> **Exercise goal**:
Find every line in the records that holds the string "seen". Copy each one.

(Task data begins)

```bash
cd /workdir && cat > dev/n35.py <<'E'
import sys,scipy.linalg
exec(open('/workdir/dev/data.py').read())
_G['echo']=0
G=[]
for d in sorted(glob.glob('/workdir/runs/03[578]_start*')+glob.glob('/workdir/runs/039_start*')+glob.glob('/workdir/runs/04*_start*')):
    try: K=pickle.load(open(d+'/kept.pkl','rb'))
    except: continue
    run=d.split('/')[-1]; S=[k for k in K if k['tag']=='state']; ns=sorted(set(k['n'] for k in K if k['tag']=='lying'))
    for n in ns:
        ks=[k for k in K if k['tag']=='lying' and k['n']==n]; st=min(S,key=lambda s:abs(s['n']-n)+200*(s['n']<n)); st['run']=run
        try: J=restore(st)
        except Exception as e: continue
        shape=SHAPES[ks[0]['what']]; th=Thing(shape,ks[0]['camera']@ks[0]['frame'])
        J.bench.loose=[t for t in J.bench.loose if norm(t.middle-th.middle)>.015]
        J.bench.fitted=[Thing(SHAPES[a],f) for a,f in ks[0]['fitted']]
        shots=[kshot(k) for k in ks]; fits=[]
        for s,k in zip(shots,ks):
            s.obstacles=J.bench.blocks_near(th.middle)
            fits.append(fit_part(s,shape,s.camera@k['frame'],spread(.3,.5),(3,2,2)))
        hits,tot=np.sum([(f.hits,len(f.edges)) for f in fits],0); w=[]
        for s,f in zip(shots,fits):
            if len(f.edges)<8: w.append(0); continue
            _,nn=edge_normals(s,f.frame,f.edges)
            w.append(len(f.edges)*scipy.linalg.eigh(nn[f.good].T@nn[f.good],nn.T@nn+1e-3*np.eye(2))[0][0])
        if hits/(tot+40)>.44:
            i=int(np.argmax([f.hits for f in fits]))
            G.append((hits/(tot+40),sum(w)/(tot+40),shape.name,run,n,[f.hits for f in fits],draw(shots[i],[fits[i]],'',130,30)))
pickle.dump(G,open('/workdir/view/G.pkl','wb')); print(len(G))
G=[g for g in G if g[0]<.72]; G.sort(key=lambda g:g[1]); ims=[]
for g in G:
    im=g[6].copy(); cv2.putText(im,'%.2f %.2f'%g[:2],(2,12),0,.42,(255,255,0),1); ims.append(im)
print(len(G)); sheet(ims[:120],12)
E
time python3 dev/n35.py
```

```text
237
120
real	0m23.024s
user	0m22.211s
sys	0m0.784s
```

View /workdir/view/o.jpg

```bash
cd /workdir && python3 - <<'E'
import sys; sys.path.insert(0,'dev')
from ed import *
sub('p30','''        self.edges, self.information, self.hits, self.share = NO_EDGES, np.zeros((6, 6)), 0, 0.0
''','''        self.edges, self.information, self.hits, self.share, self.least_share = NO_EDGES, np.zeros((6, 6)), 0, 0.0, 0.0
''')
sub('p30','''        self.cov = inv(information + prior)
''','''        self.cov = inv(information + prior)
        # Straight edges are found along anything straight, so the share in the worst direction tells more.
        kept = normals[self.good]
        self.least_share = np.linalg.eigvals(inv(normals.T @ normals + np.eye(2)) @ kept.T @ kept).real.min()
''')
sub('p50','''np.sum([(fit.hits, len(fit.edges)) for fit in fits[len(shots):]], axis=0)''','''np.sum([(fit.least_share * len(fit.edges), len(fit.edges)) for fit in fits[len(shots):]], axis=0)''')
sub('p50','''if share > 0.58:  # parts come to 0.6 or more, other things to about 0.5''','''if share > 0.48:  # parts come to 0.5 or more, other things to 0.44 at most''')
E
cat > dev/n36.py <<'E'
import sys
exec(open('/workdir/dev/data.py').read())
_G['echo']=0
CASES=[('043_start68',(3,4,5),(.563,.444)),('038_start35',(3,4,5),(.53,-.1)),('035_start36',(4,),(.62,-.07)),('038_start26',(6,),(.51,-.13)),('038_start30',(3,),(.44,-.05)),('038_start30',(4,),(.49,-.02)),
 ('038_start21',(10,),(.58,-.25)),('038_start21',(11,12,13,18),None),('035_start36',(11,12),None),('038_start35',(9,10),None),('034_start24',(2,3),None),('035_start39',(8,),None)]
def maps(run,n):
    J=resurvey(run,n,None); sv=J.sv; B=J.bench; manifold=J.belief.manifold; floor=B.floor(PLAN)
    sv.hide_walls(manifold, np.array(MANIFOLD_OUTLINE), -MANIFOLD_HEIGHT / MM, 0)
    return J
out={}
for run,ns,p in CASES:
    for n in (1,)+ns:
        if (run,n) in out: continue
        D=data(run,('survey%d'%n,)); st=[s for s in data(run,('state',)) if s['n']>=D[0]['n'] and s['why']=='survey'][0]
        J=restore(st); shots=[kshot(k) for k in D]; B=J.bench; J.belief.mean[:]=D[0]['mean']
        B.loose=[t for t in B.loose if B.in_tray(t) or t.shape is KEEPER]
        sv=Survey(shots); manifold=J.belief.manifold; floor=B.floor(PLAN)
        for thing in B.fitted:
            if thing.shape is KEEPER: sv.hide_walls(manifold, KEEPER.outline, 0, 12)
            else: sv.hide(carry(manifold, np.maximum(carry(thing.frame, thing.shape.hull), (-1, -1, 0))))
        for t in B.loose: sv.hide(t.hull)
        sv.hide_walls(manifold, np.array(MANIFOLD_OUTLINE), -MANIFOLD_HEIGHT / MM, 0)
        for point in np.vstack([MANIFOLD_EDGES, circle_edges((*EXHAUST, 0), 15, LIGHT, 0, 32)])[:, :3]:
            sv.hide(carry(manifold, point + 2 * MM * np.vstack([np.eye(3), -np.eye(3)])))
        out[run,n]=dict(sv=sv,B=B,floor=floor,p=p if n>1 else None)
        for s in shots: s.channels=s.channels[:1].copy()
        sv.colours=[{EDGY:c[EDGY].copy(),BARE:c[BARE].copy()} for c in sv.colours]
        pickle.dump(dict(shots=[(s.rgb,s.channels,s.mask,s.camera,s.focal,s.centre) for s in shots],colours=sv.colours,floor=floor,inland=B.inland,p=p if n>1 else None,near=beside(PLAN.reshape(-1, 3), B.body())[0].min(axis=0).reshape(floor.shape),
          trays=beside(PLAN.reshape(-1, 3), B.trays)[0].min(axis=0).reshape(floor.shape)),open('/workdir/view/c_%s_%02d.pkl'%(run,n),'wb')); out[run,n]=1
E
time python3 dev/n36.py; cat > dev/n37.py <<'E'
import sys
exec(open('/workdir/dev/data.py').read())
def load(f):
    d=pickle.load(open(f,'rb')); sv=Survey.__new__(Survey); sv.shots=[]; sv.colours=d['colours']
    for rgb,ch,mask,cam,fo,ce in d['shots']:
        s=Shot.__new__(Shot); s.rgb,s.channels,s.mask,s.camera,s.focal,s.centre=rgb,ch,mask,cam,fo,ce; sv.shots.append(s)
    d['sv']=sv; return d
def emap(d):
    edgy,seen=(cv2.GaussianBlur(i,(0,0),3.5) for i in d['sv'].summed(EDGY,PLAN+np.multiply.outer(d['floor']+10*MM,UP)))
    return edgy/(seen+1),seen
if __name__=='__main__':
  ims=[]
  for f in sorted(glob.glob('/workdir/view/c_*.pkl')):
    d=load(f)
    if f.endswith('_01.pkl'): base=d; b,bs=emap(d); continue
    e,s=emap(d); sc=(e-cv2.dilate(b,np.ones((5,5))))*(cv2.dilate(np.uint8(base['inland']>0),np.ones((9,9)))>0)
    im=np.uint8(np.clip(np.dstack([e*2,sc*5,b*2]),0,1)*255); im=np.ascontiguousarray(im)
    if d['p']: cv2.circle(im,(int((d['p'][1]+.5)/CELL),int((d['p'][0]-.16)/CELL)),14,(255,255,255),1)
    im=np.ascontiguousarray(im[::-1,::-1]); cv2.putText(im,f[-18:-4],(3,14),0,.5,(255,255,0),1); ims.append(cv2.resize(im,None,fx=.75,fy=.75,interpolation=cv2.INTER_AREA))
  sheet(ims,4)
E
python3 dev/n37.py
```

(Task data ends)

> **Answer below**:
    edgy,seen=(cv2.GaussianBlur(i,(0,0),3.5) for i in d['sv'].summed(EDGY,PLAN+np.multiply.outer(d['floor']+10*MM,UP)))
    return edgy/(seen+1),seen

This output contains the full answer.